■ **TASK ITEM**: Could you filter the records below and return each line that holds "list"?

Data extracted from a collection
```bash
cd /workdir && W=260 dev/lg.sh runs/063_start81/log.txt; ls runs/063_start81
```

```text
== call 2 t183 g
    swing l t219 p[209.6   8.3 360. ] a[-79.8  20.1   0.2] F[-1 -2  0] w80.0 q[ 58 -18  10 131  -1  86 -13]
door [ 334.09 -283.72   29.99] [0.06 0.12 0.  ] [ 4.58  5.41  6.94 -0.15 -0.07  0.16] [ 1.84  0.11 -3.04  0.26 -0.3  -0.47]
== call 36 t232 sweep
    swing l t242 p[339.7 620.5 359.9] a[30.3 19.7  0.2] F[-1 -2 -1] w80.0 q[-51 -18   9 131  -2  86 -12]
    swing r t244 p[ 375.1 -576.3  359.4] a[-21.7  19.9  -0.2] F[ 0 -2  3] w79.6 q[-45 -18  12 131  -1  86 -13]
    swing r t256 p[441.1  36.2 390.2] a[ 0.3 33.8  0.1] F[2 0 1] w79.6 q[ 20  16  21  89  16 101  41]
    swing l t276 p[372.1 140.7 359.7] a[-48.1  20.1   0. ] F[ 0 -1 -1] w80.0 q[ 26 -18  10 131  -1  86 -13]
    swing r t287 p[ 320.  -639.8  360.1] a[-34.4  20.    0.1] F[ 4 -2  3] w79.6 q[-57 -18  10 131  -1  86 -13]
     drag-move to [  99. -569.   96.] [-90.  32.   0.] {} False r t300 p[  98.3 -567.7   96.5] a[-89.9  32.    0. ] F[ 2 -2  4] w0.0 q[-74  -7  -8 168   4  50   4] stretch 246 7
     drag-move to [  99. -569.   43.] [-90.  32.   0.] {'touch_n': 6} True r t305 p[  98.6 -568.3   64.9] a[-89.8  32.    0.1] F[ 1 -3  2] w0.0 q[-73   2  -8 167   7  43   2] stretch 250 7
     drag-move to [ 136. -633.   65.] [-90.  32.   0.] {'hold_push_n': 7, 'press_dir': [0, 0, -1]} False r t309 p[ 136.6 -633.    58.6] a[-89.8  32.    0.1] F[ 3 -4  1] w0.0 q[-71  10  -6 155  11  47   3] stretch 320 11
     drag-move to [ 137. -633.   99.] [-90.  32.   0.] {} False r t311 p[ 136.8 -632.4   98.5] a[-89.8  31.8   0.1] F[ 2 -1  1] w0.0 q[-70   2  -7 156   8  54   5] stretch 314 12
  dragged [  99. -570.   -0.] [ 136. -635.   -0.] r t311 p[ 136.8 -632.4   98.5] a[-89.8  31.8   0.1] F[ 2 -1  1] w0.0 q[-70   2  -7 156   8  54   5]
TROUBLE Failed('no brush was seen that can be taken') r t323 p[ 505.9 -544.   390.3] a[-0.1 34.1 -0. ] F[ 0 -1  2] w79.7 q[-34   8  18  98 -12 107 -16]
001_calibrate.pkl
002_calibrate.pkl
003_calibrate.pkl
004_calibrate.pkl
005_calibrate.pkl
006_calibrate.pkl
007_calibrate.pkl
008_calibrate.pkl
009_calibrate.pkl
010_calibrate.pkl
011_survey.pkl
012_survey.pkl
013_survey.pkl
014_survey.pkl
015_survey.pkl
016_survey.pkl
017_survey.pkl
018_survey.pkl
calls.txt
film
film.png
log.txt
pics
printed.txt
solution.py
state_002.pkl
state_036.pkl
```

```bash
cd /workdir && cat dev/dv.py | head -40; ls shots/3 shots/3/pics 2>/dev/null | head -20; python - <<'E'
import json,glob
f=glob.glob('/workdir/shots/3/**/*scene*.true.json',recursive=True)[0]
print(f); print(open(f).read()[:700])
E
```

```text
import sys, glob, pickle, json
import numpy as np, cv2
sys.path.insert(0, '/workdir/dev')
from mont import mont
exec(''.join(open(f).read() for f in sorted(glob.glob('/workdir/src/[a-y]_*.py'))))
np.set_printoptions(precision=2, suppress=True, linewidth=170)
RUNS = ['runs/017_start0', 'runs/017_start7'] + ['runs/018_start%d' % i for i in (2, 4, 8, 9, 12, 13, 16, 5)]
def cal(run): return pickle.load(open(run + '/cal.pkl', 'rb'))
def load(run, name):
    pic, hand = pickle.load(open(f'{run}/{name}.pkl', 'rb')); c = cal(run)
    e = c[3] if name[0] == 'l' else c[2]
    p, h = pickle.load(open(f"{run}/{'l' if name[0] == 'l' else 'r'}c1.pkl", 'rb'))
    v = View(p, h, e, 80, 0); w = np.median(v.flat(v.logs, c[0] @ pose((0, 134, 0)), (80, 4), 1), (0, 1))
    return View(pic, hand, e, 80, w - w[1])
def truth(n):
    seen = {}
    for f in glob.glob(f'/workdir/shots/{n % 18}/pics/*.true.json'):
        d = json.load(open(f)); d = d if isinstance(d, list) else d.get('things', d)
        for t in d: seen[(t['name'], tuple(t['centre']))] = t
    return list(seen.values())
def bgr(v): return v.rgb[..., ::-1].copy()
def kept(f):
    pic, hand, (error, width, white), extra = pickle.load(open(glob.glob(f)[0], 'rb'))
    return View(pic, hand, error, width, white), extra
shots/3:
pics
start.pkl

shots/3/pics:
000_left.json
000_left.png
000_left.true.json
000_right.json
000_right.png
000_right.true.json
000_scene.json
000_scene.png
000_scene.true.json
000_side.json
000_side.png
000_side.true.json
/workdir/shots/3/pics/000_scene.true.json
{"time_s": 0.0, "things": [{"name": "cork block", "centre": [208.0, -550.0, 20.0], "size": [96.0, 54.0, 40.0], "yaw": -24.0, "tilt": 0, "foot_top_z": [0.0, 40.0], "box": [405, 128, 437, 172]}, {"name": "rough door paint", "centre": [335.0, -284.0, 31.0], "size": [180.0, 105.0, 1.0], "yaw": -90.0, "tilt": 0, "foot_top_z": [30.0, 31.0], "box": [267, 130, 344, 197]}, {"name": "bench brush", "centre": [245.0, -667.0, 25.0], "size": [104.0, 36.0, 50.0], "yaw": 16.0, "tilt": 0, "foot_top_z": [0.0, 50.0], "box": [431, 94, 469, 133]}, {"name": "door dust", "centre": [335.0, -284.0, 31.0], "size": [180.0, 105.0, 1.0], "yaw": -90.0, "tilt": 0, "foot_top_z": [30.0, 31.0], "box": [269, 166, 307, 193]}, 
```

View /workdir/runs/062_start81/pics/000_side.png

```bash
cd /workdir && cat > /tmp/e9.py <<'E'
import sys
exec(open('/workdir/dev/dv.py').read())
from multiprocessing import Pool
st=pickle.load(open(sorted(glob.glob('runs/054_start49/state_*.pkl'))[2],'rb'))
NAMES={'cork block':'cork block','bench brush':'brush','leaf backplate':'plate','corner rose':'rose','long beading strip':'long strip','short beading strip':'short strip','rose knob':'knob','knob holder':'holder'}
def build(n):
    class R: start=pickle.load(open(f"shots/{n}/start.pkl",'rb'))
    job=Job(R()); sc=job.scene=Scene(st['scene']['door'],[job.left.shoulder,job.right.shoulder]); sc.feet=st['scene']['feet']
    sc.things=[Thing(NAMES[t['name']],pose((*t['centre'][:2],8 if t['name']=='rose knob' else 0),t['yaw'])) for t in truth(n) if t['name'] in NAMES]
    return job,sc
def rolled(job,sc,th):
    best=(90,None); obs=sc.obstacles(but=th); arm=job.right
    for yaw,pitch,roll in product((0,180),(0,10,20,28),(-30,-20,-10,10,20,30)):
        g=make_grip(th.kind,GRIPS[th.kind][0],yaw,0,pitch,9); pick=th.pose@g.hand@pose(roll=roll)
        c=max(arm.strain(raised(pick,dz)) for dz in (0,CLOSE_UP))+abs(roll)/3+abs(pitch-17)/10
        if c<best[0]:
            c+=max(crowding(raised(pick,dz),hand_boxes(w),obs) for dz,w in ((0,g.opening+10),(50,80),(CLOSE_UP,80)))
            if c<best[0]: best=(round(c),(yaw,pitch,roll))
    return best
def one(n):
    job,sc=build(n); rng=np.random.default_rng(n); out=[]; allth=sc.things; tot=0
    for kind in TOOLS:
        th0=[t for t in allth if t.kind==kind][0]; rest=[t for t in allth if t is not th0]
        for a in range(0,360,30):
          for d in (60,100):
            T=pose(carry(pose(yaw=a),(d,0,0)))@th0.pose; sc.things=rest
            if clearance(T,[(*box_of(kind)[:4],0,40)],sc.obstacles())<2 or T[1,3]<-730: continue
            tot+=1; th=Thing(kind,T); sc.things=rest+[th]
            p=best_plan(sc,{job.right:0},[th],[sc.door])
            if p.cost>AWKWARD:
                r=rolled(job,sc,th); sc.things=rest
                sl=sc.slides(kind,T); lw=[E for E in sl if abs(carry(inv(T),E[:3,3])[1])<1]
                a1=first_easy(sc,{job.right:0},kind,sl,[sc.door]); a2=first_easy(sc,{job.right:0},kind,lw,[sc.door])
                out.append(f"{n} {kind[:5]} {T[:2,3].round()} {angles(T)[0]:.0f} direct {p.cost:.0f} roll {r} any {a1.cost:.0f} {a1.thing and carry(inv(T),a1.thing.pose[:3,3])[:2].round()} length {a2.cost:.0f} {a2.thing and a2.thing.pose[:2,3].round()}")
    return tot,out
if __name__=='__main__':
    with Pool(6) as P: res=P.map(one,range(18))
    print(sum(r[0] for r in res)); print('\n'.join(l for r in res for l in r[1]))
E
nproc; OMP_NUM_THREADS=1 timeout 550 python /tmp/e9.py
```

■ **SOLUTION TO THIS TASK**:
        d = json.load(open(f)); d = d if isinstance(d, list) else d.get('things', d)
    return list(seen.values())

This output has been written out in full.